If a lot of the pushback against feminist critique of video games, or even the simple assertion that women enjoy playing games and so maybe a studio should consider them to be a valuable demographic, contains a core misconception, it is that the people calling for better representation in the games industry and in the female characters in games think that every man in the industry is an evil women-hating jerk. I mean, come on, those guys have mothers, wives, sisters, and female friends! They don’t hate women!
In fact, if the folks who were responsible for problematic portrayals of female characters or poor representation of real women in games industry were doing it all purely deliberately, it’d probably be a lot easier to fix. The reality is that a lot of this stuff is far more subtle than that, and the sad fact remains that all of us are capable of having noble or even neutral intentions while still overlooking the subtle ways in which we’re contributing to a stereotype, operating on a false assumption, or missing out on a different but important perspective. Case in point, some of the things the creators of The Last of Us have mentioned lately.
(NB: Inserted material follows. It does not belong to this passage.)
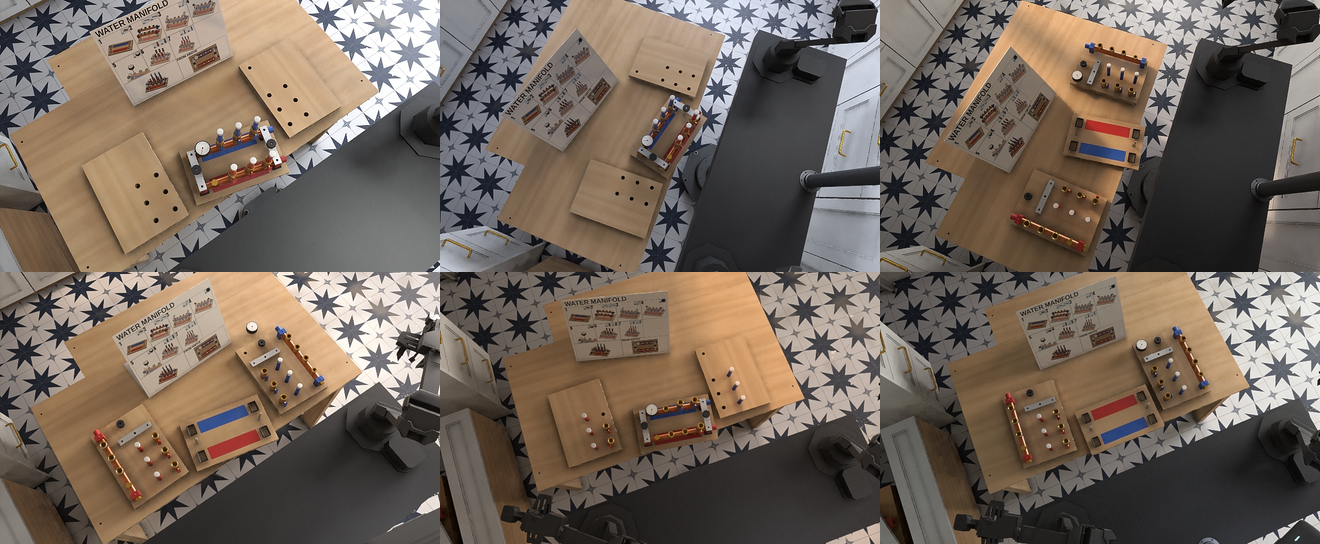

We last heard from developer Naughty Dog when The Last of Us scriptwriter Neil Druckmann and voice actress Ashley Johnson discussed the state of female characters in the industry, and Druckmann mentioned that he’d encountered marketing talk that recommended that Ellie, the game’s co-lead, be pushed to the back of the box art, lest her presence on the front lead to lower sales. Since the game purports to focus at least as much on strangers Ellie and Joel forging a parent/child relationship over their travels as it does shooting and stealth mechanics in a post-apocalyptic America, Naughty Dog insisted.
In a recent interview with The Escapist, Druckmann talked more about the odd hurdles Naughty Dog found between them and trying to make a more gender equitable video game. In this case, they discovered that the company they hired to do market testing weren’t planning on including any women in their focus groups… until it was specifically requested.
Another aspect that influences how a game is promoted is focus-testing. Players are rounded up and are asked to view materials and answer some quantitative and qualitative questions about it. My big surprise during this process is that the research group wasn’t planning on focus-testing female gamers – it’s something we had to specifically request. I hope this is a relic of the past that will soon go away.
So here we see a pretty serious effect of how the assumption “women don’t play video games” becomes a self-fulfilling prophecy. If we assume that women don’t play, then we’ll never ask them what they think of a game, and it becomes far more likely that we’ll create a game that presents gender in a limited way, from a limited perspective, or even an offensive one. And then women will be less likely to enjoy playing our game, but that’s all right, because we know that women don’t play games anyway.
It’s clear that not asking women about the quality of a video game is a habit for this company, likely something they’ve been doing for so long that it’s simply accepted as routine. Is that evil? No. Is it lazy, shortsighted, and wrong? Yes.